In an interview with American Cinematographer, Tovoli laid out his game plan: “I decided to intensively utilize primary colors—blue, green and red—to identify the normal flow of life, and then apply a complementary color, mainly yellow, to contaminate them…”

The photographer’s poisonous color schemes are abetted by Bassan’s brazen production design, red, blue, and salmon-colored interiors adorned with spidery patterns that threaten to peel off the walls and throttle passersby—not to mention the exterior of the imposing academy itself, set, appropriately, on the edge of the Black Forest (for brave vacationers, that facade duplicates an actual house in Germany known as The Whale House).

The notion that Argento thinks with his eyes was verified when he cast the film—starting with the diminutive Harper who embodies the permanently terrified Mary Philbin of Chaney’s 1925 Phantom (presumably not lost on Brian De Palma when he cast her in his own Phantom of the Paradise). So brilliant as the despairing housewife of 1981’s Pennies From Heaven, Harper’s wide-eyed gaze is all the characterization she needs in Argento’s house of horrors, particularly when facing down the sinister Frauen who command the faculty—Miss Tanner, played by Alida Valli, star of The Third Man and unofficial mascot of world-weary Europe—and Madame Blanc, played by an imperious Joan Bennett as the more refined distant cousin of that diabolic Manhattanite, Minnie Castevet.

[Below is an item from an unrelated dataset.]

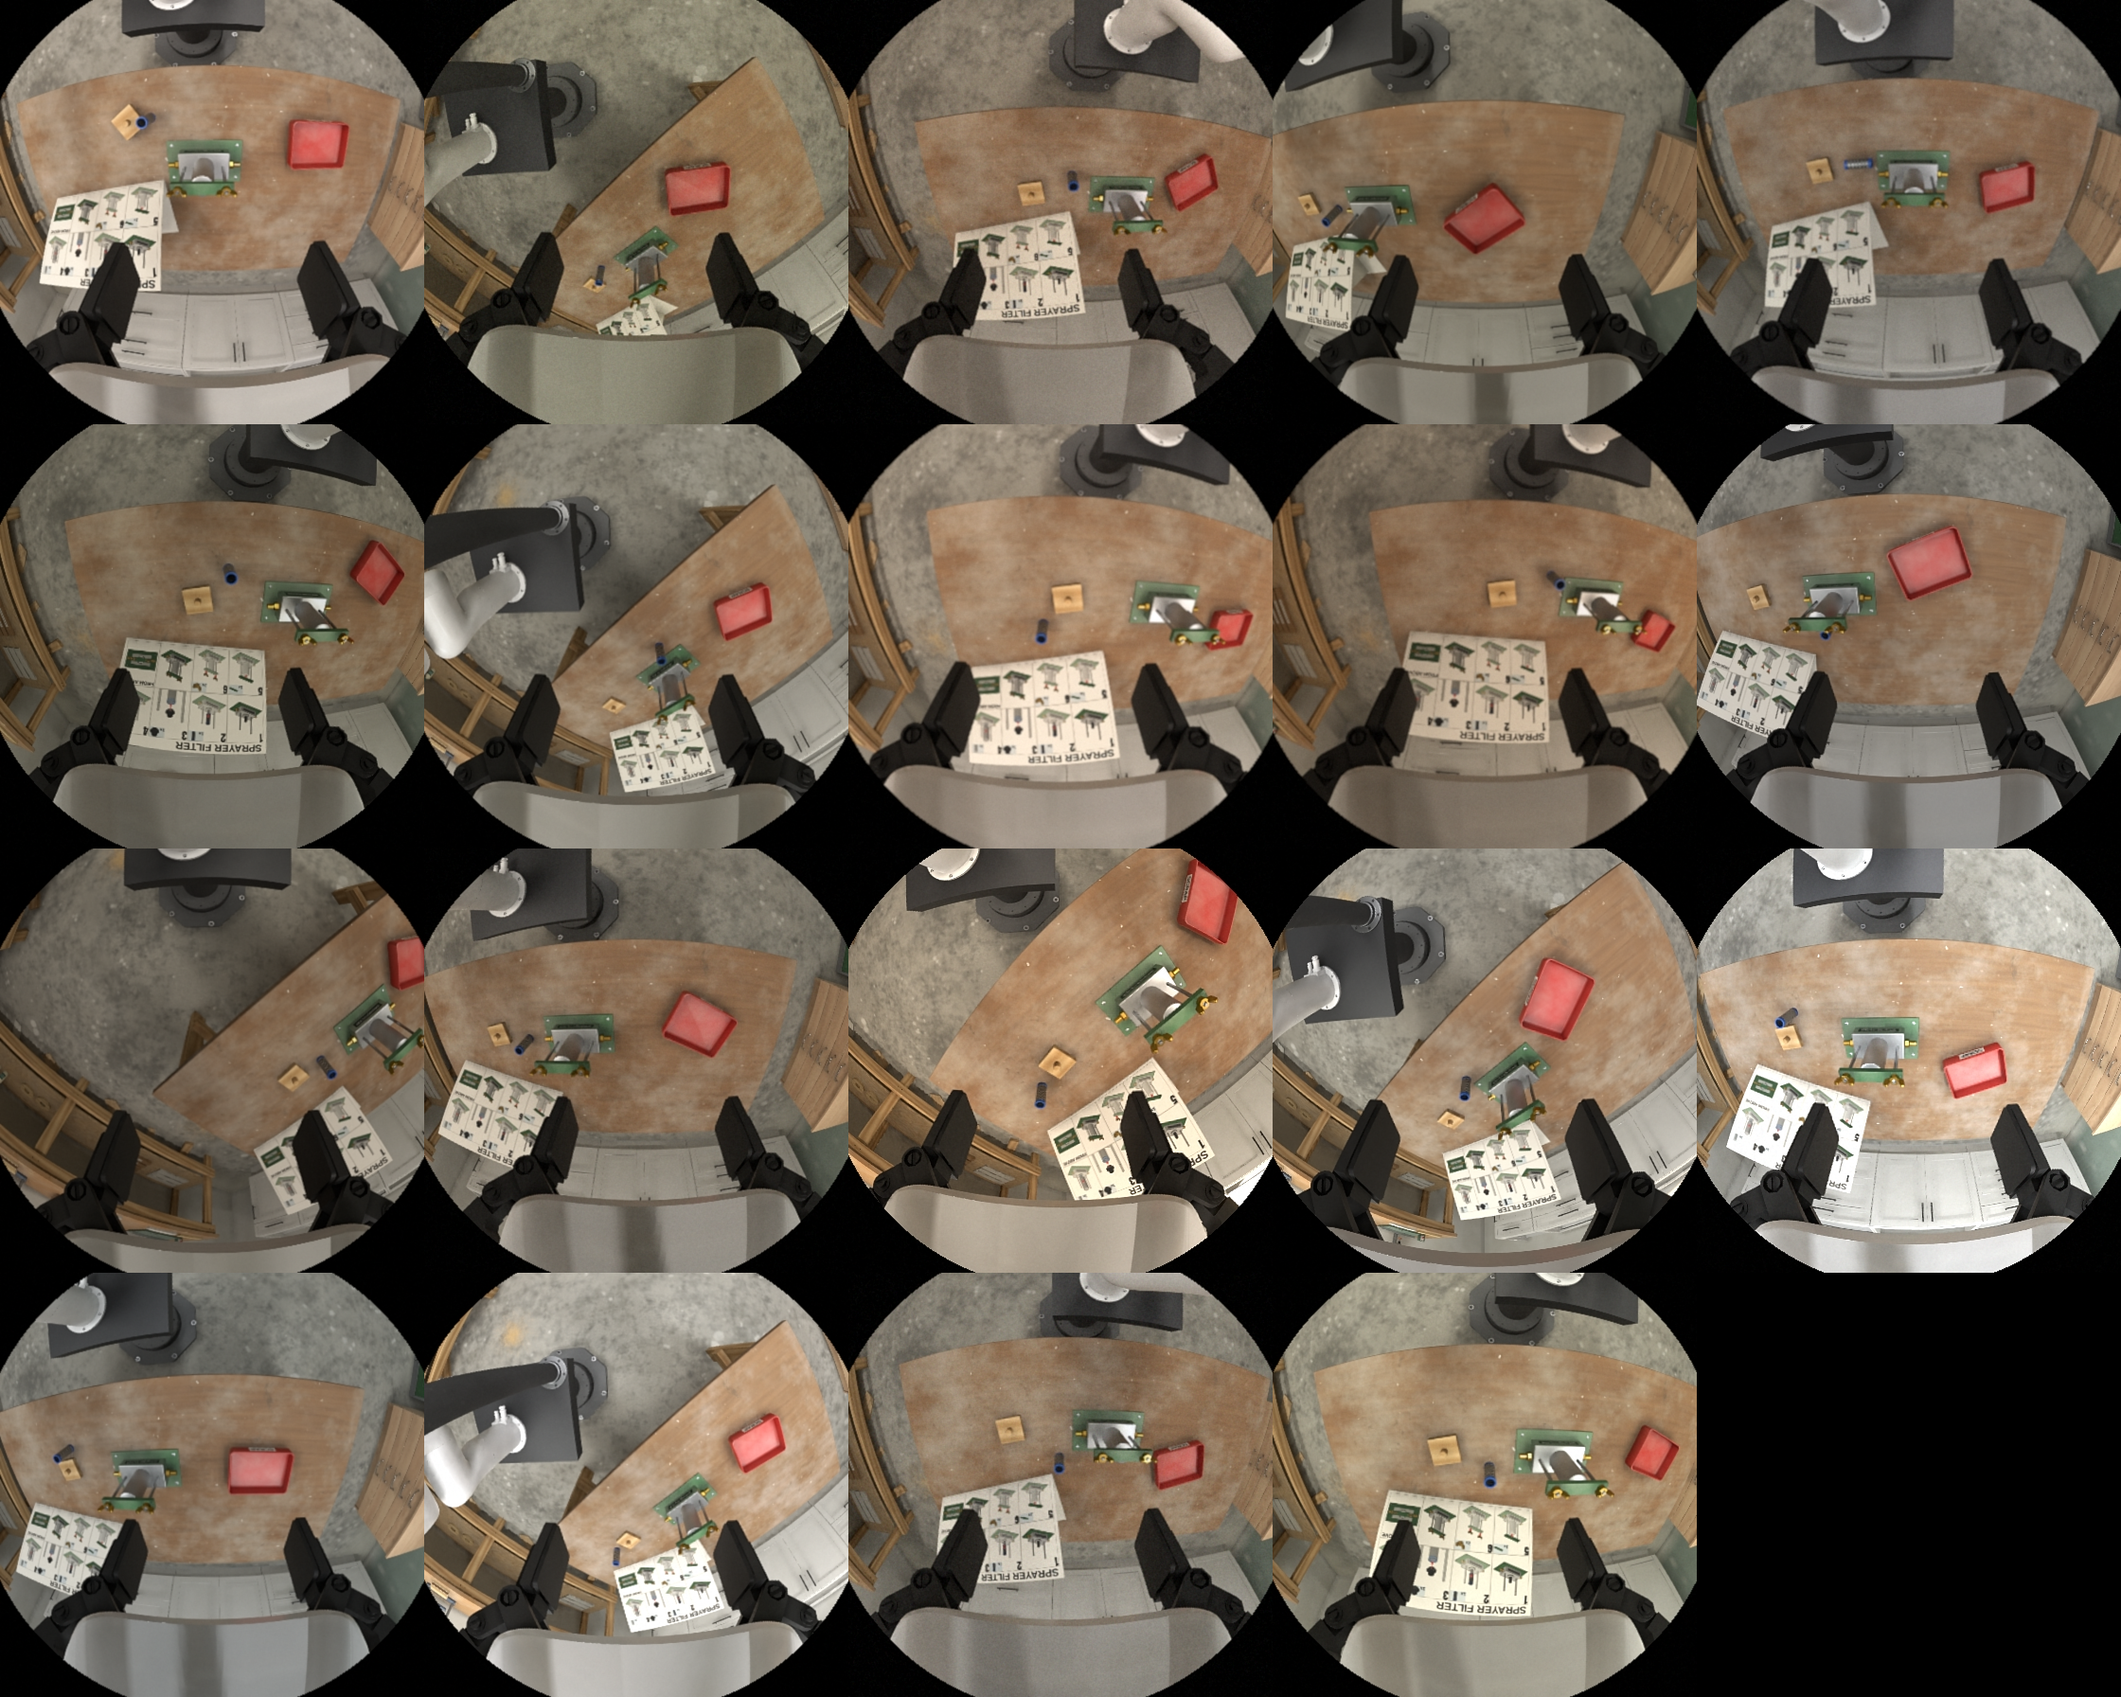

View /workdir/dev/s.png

1977 was the summer of crowd-pleasers like Star Wars and Smokey and the Bandit so contemporaneous reviews for Argento’s audacious party-crasher leaned toward the dismissive. But the film found a few grudging admirers; the New York Times’ Janet Maslin missed the point while at the same time nailing it: “… (Argento’s) distorted camera angles and crazy lighting turn out to be much more memorable than the carnage.”

More critics lined up behind New York magazine’s John Simon (whose opinions, suggested Norman Mailer, were “as predictable as a head waiter’s.”) Simon characterized the film as “a horror movie that is a horror of a movie, where no one or nothing makes sense: not one plot element, psychological reaction, minor character, piece of dialogue, or ambience.” If the late Simon could have seen the Blu ray release of Argento’s classic, even he might have had second thoughts.

Synapse’s Blu ray, released just this March, has already gained justifiable fame as one of the most beautiful home video presentations yet produced—it’s gasp-inducing on more than one level. The two disc package arrives with the film on one disc and a plethora of extras on the second. They are, per Synapse:

A new 4K restoration of the original uncut, uncensored Italian 35mm camera negative exclusively done by Synapse Films, with color correction supervised and approved by Suspiria Director of Photography, Luciano Tovoli.

Original 4.0 1977 English language LCRS sound mix not heard since the theatrical release in 1977, presented in high-resolution DTS-HD MA 96kHz/24-bit audio, with newly-translated removable English SDH subtitles.

Italian 5.1 surround mix, with removable English subtitle translation.

Two audio commentaries by authors and Argento scholars, Derek Botelho, David Del Valle and Troy Howarth.

Do You Know Anything About Witches? – 30 minute SUSPIRIA visual essay written, edited and narrated by Michael Mackenzie.

Suzy in Nazi Germany – Featurette on the German locations from SUSPIRIA.

A Sigh from the Depths: 40 Years of Suspiria – All-new anniversary retrospective on the making of the film and its influence on cinema.

Olga s Story – Interview with star Barbara Magnolfi.

Original theatrical trailers, TV spots and radio spots.

“International Classics” English “Breathing Letters” opening credit sequence from U.S. release.

Alternate All-English opening and closing credits sequences, playable via seamless branching.

Reversible Cover Art created by Joel Robinson.